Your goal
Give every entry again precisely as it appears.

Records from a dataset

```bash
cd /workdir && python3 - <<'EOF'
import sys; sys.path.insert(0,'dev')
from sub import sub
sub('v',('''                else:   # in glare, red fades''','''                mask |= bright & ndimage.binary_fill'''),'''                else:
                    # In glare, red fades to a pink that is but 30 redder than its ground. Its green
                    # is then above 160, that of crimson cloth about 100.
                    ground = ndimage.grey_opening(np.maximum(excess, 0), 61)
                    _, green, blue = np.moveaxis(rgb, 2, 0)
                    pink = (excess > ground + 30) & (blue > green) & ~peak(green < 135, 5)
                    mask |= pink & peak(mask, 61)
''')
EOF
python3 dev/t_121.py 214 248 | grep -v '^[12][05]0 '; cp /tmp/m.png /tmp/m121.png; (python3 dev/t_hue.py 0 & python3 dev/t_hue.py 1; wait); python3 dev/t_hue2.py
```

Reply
```bash
cd /workdir && python3 - <<'EOF'
import sys; sys.path.insert(0,'dev')
from sub import sub
sub('v',('''                else:   # in glare, red fades''','''                mask |= bright & ndimage.binary_fill'''),'''                else:
                    # In glare, red fades to a pink that is but 30 redder than its ground. Its green
                    # is then above 160, that of crimson cloth about 100.
                    ground = ndimage.grey_opening(np.maximum(excess, 0), 61)
                    _, green, blue = np.moveaxis(rgb, 2, 0)
                    pink = (excess > ground + 30) & (blue > green) & ~peak(green < 135, 5)
                    mask |= pink & peak(mask, 61)
''')
EOF
python3 dev/t_121.py 214 248 | grep -v '^[12][05]0 '; cp /tmp/m.png /tmp/m121.png; (python3 dev/t_hue.py 0 & python3 dev/t_hue.py 1; wait); python3 dev/t_hue2.py
```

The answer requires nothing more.